Rosal, we preliminarily
note, does not, as it should not, always
require direct proof of tampering; even
if the protestant has shown compliance with legal requirements for the
preservation of ballots, the burden of evidence that shifts to the prostestee
is not confined to proof of actual
tampering, but extends to its likelihood. This cannot but be a reasonable rule, since ballot
tampering and ballot substitution are not acts done openly and without
precaution for stealth; they are done clandestinely, and to require direct proof
of actual tampering almost amounts to a requirement to do the impossible.

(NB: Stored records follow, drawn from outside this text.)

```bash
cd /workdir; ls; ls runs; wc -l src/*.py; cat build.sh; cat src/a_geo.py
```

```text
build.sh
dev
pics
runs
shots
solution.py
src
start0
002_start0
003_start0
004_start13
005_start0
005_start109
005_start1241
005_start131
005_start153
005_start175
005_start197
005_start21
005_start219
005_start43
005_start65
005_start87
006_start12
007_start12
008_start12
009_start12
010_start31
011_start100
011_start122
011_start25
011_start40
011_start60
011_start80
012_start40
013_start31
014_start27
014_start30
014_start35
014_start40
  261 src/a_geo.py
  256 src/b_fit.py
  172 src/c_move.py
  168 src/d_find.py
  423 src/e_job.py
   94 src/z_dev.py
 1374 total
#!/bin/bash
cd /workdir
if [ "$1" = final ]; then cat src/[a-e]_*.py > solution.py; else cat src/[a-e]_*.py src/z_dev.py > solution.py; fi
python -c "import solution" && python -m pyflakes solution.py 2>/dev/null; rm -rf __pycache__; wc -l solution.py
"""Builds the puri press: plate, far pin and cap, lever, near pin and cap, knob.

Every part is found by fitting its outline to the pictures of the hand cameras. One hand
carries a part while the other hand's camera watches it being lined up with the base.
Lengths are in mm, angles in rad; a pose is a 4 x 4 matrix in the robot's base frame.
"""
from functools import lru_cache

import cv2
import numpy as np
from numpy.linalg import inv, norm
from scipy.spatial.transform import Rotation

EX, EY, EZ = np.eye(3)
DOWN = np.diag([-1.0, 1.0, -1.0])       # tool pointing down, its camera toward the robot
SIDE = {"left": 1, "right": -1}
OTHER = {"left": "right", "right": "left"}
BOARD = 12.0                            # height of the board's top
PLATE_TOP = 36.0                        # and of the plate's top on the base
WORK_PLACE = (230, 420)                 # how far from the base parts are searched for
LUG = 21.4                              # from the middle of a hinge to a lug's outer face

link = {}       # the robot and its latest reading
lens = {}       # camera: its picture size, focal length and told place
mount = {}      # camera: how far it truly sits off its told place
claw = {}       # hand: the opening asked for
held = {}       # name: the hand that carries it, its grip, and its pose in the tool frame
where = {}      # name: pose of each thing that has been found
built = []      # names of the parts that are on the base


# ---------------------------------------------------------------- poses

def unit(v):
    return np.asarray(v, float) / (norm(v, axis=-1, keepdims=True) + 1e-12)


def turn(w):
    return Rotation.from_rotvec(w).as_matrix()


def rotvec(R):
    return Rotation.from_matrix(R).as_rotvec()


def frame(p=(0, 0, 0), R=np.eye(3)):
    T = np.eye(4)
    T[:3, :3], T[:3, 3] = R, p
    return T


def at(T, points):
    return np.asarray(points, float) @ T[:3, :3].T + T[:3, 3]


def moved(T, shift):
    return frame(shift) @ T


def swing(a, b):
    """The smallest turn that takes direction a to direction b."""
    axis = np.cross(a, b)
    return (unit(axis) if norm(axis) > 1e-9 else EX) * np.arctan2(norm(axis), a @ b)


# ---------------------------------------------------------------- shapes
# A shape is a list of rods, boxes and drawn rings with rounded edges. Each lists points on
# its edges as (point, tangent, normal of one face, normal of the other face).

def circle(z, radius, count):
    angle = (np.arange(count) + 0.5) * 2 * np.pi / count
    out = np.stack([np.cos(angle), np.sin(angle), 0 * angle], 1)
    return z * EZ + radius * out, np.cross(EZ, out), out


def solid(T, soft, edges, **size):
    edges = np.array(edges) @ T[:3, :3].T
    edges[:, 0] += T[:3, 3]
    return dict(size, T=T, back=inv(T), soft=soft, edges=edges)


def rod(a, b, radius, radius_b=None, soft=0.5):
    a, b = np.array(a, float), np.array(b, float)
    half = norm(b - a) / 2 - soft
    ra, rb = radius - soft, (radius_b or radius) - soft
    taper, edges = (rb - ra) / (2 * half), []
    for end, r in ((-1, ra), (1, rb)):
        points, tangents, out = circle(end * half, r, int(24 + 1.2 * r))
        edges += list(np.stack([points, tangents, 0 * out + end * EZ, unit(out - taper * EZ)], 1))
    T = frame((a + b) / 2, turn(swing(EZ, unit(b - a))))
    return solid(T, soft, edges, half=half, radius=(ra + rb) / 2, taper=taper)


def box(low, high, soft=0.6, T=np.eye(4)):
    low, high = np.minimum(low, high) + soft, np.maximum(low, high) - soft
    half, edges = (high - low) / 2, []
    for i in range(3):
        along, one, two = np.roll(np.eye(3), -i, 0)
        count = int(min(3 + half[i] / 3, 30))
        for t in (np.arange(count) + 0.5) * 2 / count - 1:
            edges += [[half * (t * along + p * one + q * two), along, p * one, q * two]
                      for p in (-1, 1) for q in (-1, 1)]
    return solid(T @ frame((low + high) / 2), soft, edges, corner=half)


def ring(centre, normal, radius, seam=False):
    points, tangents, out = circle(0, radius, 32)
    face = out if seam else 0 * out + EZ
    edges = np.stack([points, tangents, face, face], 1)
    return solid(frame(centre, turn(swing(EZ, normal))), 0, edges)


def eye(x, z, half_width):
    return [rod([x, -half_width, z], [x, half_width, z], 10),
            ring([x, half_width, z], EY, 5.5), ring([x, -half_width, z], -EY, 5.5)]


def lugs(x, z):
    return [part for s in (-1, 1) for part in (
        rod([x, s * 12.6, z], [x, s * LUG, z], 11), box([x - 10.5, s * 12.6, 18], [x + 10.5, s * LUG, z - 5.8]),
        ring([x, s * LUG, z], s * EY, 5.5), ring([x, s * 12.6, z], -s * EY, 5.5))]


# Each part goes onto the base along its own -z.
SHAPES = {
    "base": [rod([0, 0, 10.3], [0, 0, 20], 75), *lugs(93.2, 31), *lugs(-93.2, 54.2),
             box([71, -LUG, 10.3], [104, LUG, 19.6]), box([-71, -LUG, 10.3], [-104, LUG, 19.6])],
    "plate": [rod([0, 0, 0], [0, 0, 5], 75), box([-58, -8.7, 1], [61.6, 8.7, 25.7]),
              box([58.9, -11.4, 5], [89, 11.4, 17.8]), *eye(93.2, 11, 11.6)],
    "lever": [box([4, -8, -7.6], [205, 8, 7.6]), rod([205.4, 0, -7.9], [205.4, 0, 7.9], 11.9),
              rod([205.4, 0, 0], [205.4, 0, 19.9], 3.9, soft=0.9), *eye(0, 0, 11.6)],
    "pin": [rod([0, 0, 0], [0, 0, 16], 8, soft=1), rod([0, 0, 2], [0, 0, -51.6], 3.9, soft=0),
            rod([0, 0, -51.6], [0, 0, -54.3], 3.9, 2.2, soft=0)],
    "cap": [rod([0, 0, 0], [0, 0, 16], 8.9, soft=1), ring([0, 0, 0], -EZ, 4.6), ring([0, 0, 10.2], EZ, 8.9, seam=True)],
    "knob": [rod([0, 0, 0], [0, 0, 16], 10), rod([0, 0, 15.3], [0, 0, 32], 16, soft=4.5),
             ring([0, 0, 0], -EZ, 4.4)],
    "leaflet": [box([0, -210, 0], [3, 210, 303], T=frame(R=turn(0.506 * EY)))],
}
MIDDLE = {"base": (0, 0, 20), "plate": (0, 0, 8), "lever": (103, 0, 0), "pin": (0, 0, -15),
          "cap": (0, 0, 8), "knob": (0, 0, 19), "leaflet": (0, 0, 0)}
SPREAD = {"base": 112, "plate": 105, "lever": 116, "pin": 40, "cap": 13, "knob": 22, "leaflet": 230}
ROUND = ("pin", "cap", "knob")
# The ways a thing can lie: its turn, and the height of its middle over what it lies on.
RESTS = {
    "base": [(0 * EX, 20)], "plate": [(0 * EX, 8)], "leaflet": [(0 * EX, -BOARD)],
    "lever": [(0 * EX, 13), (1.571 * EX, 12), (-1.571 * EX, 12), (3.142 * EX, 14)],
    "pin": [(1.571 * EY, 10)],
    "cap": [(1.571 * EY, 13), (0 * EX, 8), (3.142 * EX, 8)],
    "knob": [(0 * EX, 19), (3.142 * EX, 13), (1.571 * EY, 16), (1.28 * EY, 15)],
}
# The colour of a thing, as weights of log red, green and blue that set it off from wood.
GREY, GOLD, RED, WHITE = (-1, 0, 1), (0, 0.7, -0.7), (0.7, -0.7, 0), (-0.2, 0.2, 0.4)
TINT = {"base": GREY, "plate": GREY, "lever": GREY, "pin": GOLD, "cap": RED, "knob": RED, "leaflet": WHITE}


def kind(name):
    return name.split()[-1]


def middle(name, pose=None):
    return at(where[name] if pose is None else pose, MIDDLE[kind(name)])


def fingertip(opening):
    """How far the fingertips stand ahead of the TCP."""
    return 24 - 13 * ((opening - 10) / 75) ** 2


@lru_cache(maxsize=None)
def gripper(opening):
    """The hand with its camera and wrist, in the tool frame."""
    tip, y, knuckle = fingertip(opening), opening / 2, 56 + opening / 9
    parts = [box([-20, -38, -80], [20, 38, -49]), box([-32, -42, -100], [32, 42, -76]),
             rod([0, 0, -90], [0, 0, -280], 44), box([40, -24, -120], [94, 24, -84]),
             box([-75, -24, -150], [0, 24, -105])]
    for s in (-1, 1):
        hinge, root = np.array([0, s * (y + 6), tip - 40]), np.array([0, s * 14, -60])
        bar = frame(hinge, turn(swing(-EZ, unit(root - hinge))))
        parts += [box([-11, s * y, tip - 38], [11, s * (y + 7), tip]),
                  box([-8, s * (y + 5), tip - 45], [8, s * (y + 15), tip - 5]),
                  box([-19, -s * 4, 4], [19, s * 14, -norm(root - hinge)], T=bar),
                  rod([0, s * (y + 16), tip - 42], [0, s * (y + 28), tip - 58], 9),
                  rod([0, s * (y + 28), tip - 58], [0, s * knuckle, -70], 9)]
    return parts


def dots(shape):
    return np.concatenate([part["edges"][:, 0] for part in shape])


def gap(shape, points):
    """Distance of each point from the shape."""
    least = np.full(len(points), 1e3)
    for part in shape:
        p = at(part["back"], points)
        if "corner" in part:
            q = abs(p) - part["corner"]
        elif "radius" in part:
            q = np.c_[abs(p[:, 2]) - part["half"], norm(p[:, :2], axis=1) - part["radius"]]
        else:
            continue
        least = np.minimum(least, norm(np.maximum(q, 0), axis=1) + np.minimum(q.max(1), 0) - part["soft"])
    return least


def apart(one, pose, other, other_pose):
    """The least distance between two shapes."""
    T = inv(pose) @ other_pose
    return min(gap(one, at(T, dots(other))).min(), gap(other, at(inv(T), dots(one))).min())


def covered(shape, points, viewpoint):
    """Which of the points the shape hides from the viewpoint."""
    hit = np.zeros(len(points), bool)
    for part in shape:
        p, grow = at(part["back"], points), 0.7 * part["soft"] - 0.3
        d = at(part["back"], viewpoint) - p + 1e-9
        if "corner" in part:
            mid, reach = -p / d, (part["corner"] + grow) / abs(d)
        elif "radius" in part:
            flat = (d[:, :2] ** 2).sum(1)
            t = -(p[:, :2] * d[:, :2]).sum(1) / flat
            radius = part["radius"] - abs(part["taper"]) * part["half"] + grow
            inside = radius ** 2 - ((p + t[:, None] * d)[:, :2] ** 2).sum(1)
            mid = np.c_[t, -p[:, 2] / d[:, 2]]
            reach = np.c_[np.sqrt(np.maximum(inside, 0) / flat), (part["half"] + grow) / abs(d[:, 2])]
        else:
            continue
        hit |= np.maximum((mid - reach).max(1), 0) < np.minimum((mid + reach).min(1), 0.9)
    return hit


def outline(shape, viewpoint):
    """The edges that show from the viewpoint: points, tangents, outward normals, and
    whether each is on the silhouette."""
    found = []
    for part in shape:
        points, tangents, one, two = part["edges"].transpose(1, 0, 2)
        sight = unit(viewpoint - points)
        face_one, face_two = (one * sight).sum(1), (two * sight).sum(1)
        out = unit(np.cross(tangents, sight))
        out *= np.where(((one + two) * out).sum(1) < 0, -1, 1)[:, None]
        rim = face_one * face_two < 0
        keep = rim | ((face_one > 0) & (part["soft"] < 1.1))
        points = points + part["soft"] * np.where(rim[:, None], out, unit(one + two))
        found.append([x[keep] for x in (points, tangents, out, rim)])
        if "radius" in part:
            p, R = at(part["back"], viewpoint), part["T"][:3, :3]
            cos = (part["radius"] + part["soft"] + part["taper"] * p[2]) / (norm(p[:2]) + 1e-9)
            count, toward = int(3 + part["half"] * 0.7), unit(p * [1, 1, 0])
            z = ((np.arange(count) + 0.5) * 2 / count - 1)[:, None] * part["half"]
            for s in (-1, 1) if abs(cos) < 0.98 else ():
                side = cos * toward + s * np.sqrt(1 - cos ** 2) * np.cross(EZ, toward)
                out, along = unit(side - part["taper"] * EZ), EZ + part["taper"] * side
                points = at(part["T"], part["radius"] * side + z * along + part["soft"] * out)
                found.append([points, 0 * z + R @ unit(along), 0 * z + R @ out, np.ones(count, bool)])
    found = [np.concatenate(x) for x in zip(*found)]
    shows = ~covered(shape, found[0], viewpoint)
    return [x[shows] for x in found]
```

Direct proof of actual tampering is therefore
not the only acceptable evidence that negates the reliability of the ballots subjected
to revision; other relevant considerations should be taken into account, most
especially those resulting from the examination of physical evidence. By
adopting the direct proof approach in the present case, the COMELEC did not look at all the relevant considerations in ruling
on the case.
For emphasis and ease of reference,
we summarize COMELEC’s reasons for relying on the results of the revision of ballots:
a. The RTC issued precautionary orders
and allowed the parties, if they so desired, to witness the delivery and
transfer of the custody of the ballots from the Municipal Treasurer’s Office to
the RTC.
b. The ballot boxes were found in no
other place than their designated place of storage.
c. There was substantial compliance with the statutory safety measures to
prevent reasonable opportunity for tampering; this conclusion is based on the
Revision Reports showing the condition of the ballot boxes in the individual
precincts when the ballot boxes were opened for revision.
In comparison, COMELEC rejected Varias’
claimed tampering on the following reasoning:
a. The irregular manner in which the
envelopes containing the ballots were torn suggests that this incident occurred
when the envelopes were inserted in the ballot boxes.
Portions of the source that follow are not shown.